Researchers have found that a monoclonal antibody called inotuzumab ozogamicin may help more patients with refractory B-cell acute lymphoblastic leukemia (ALL) proceed to stem cell transplantation. The findings were reported in the New England Journal of Medicine.
Complete remission is often a perquisite for allogenic stem cell transplantation, which is currently the only curative treatment for ALL. Because of low rates of remission, more than 5%–30% of patients cannot receive transplantation.
The researchers randomly assigned patients to inotuzumab ozogamicin treatment (141 patients) or the investigator’s choice of standard therapy (138 patients) in an open-label, phase III trial. After treatment, 41% of patients receiving the test drug proceeded to transplantation, compared to 11% of those receiving standard therapy. Inotuzumab ozogamicin was associated with better survival outcomes, including higher rates of complete remission, longer duration of remission, improved progression-free survival, and improved overall survival, compared to standard chemotherapy.
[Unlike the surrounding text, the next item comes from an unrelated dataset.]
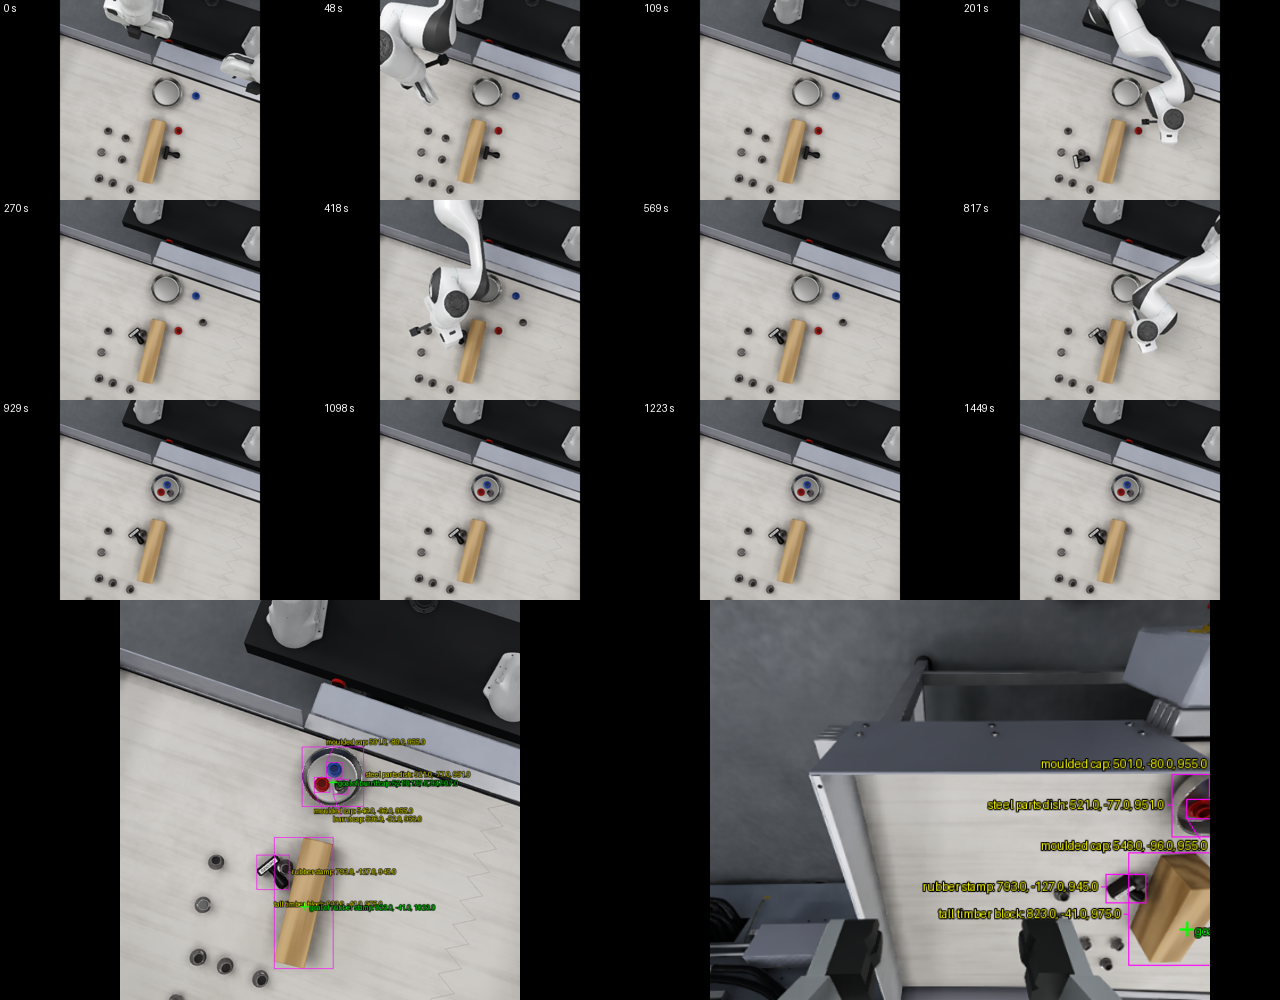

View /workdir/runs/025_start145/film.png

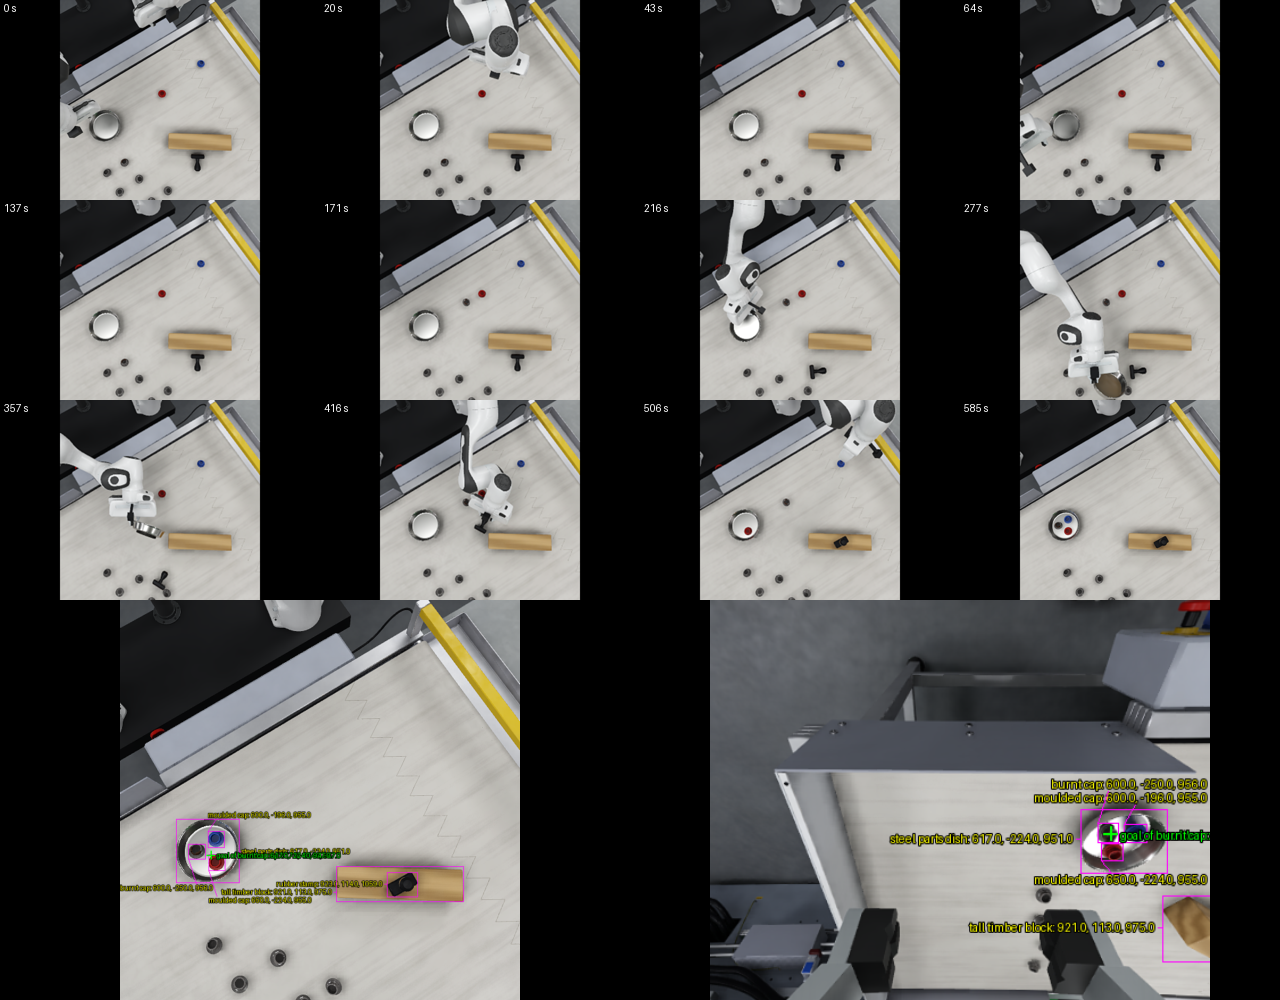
In the study, complete remission was 80.7% for inotuzumab ozogamicin versus 29.4% for standard treatment. Median duration of remission was 4.6 months versus 3.1 months, respectively. Median progression-free survival was 5.0 months versus 1.8 months, and median overall survival was 7.7 months versus 6.7 months. A total of 78% of patients in the inotuzumab ozogamicin group had results below the threshold for minimal residual disease, compared to 28.1% in the standard treatment group.
Both treatments had similar rates of serious adverse events (48% for inotuzumab ozogamicin versus 46% for standard chemotherapy), the most common of which was febrile neutropenia (12% and 18%, respectively). Veno-occlusive liver disease was more common with inotozumab ozogamicin (15% versus 1%).
The researchers said that the drug is promising as a single agent but believe the most advancements will be made in combination treatments.